LA BOUTIQUE DE MARYAM
Ils parlent peu, ces prêtres habitués à une charité opérative, intelligente. Ils nous conduisent dans une petite boulangerie. Sur le seuil Khalil, 29 ans. « Goûtez ces biscottes », dit-il, fier de lui, « c’est ce que je réussis le mieux ». Il a raison, le plateau se vide en un rien de temps. Son rêve était d’ouvrir une pâtisserie, avec l’aide des frères il a réussi. Le commerce a démarré et en mai il s’est marié. Il a décidé de rester dans son pays. Voilà, la Syrie peut repartir de là, de ce désir d’être protagoniste de sa propre vie au lieu de se résigner à n’être qu’un triste figurant. Un désir qui explose sous nos yeux quand nous rencontrons la jeune Maryam, qui grâce à l’aide reçue a pu ouvrir sa boutique de vêtements (« J’ai peu de clients pour le moment, mais avec la grâce de Dieu je suis certaine qu’ils viendront tôt ou tard », dit-elle sereinement), ou les scouts (contraints de se réunir dans un grenier, mais toujours enthousiastes de leur amitié), puis les petits musiciens qui apprennent à jouer de la trompette au sous-sol du couvent de Azizyeh, les filles de la chorale, les enfants qui font le catéchisme ou qui se poursuivent dans le camp de réfugiés de Jibrin. Ce sont eux l’avenir, un avenir magnifique.

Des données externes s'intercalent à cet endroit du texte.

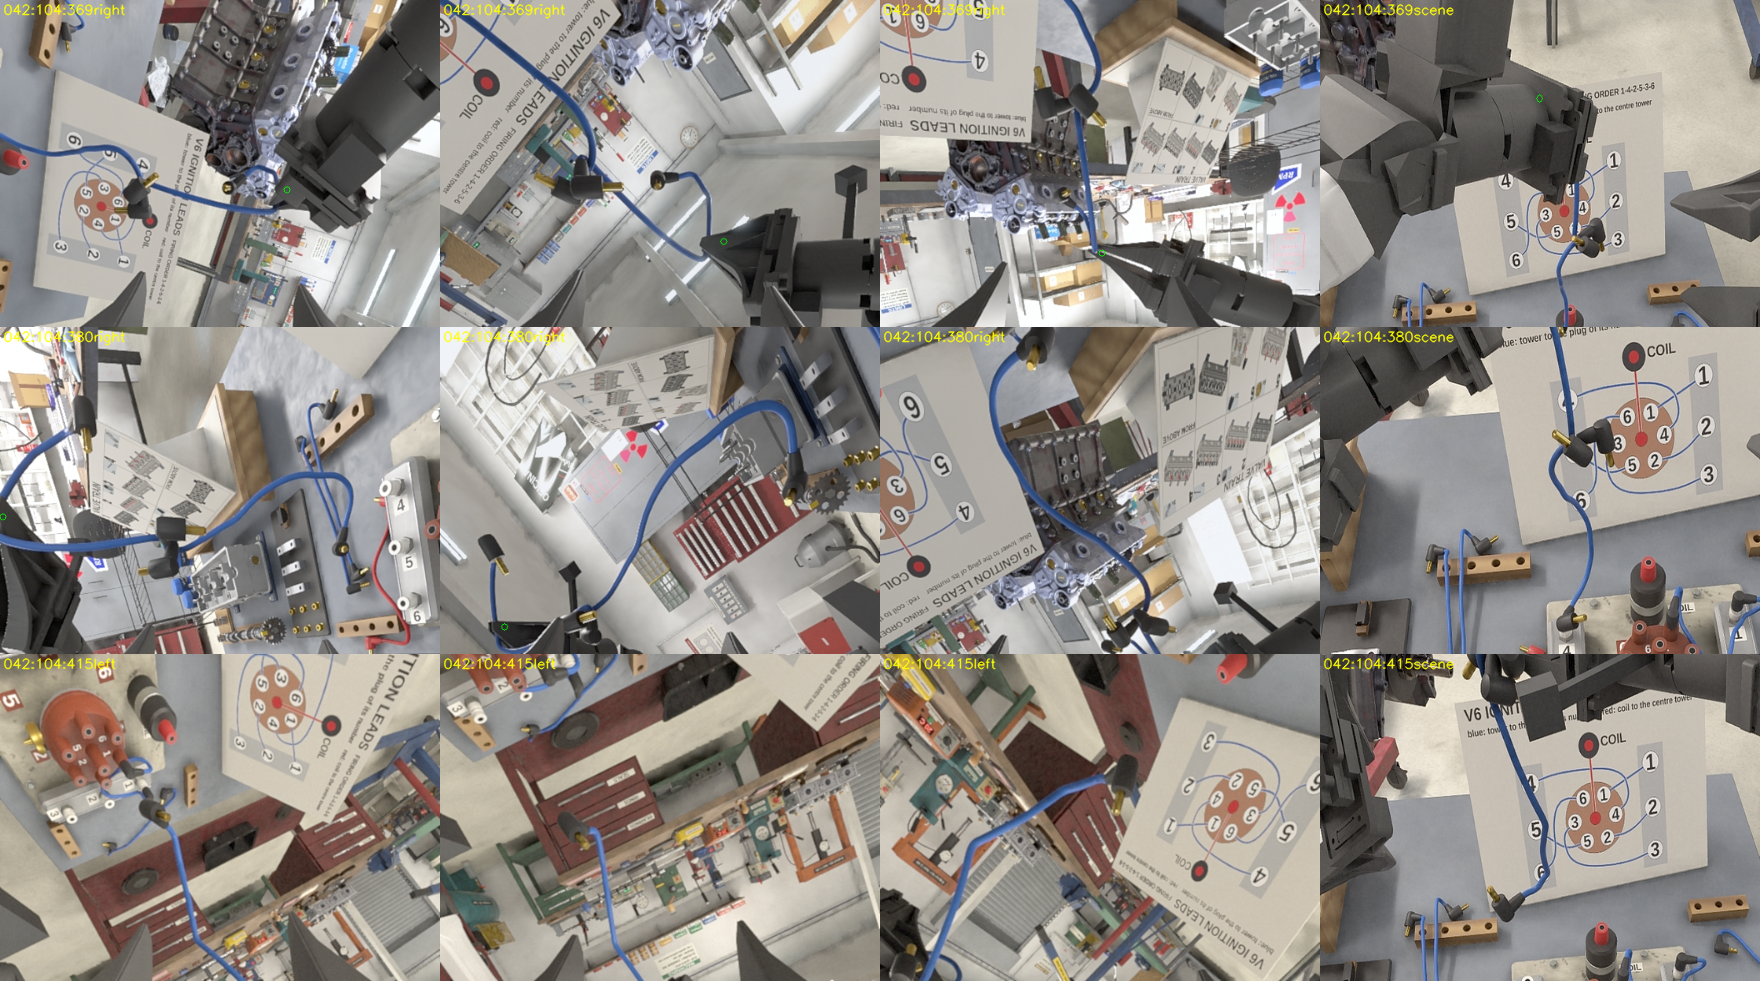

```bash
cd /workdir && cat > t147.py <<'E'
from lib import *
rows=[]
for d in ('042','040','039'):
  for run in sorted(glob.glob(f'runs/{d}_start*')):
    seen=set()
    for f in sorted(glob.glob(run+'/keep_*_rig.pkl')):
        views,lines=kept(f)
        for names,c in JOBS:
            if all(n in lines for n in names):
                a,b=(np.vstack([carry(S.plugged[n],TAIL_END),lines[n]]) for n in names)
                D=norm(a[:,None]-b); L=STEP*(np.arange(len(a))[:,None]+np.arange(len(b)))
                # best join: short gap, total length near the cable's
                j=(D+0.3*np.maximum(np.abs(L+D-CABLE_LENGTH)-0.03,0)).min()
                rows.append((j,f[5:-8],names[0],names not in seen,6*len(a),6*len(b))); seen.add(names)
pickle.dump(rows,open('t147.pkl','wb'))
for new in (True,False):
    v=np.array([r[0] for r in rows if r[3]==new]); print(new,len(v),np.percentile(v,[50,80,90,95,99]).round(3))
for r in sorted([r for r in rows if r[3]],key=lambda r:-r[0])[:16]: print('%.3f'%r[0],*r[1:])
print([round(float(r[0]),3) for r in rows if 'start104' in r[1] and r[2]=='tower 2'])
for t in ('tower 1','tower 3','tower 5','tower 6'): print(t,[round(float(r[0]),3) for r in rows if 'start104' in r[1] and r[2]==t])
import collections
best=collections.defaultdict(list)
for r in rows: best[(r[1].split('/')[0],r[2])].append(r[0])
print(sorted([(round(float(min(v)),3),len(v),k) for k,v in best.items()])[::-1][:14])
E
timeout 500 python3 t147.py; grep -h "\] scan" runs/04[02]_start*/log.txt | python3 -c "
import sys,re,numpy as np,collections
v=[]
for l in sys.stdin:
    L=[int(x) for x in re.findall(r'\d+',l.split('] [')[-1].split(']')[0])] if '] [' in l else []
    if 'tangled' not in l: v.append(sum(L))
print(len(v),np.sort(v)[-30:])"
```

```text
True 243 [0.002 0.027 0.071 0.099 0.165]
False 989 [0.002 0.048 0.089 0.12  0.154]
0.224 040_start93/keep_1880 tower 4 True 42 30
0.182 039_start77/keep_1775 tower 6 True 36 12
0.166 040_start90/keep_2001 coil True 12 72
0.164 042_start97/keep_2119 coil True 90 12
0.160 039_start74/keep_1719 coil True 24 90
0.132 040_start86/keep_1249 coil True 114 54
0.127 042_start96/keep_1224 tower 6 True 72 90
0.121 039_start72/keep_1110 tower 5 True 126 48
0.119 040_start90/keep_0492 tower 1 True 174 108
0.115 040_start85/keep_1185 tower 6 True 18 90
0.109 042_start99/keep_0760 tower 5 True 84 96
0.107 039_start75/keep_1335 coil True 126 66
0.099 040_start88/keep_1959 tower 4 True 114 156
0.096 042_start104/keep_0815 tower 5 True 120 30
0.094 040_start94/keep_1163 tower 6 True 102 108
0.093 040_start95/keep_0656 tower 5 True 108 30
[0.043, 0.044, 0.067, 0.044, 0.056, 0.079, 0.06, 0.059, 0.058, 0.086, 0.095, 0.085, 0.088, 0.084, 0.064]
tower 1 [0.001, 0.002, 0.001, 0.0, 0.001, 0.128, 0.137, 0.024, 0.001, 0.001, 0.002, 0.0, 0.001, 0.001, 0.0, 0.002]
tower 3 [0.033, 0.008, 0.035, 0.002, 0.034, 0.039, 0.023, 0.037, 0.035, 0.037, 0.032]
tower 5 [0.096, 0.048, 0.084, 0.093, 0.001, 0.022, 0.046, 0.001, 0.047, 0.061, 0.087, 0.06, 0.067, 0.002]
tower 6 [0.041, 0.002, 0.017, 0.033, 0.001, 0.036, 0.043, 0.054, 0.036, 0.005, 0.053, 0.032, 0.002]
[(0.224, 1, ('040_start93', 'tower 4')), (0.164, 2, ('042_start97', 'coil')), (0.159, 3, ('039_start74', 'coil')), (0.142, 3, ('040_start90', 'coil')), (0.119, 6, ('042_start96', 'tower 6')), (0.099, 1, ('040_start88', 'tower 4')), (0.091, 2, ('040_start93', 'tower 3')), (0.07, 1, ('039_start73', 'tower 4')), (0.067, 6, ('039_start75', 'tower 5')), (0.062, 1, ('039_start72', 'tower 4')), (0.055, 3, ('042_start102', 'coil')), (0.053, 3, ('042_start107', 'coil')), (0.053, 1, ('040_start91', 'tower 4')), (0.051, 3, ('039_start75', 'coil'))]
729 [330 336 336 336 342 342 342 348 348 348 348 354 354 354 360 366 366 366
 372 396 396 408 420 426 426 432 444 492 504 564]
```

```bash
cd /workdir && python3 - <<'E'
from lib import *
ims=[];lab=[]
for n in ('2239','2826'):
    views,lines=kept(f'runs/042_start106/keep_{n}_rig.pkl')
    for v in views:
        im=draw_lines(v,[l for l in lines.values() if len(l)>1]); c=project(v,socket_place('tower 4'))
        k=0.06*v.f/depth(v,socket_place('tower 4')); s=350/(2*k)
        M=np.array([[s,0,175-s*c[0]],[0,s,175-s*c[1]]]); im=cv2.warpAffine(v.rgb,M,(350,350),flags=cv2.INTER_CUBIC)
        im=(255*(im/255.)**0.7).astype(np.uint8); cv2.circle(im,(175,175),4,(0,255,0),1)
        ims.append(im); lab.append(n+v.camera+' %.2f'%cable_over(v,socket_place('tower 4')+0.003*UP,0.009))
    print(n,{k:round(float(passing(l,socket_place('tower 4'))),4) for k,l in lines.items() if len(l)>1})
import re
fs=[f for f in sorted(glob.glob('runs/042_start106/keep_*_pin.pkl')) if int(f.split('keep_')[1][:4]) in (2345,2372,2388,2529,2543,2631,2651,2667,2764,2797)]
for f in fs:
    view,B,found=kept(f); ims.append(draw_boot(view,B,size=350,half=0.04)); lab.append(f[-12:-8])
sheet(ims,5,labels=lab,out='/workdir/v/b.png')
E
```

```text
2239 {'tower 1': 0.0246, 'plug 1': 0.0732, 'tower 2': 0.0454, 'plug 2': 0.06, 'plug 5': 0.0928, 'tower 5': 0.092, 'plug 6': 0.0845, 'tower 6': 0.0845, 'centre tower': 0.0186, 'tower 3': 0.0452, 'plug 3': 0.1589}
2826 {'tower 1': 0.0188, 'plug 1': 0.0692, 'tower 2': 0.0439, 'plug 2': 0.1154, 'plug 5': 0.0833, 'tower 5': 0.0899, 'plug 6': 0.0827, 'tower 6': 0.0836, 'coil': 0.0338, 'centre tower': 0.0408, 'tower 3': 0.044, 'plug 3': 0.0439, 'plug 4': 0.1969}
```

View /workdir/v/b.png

Même s’ils ne parlent pas, même s’ils sont cloués au lit comme Judy. Nous l’avons rencontrée à Saint Louis, l’hôpital des sœurs franciscaines près du quartier chrétien de Azizyeh : une frêle fillette de onze ans, dans le coma depuis quelques mois. Dans une chambre pour elle seule, un luxe à Alep aujourd’hui. Sa maman Amina est musulmane, elle porte un voile noir. Jour et nuit, elle est là. C’est elle qui nous raconte ce qui s’est passé. Le 6 décembre Judy était en train de jouer avec ses amies quand une bombe s’est écrasée sur leur maison. « Les éclats ont traversé la boîte crânienne, pour l’instant elle parvient seulement à ouvrir les yeux. On ne sait pas comment cela évoluera ». Aucun de nous n’a le courage de dire un mot. Tandis qu’une infirmière nous renseigne sur la condition de la fillette, la maman prend une petite peluche qu’on lui a offerte et la lui met dans les bras. Avant de quitter la chambre, le père Ibrahim demande s’il peut dire une prière à Marie, en montrant l’icône de la Vierge de la Tendresse au-dessus du petit lit. Quand le prêtre bénit la fillette, Amina s’émeut. Les deux s’embrassent et tournent le regard vers la maman de Jésus. Elle aussi a connu la même angoisse, il y a deux mille ans. Elle comprendra.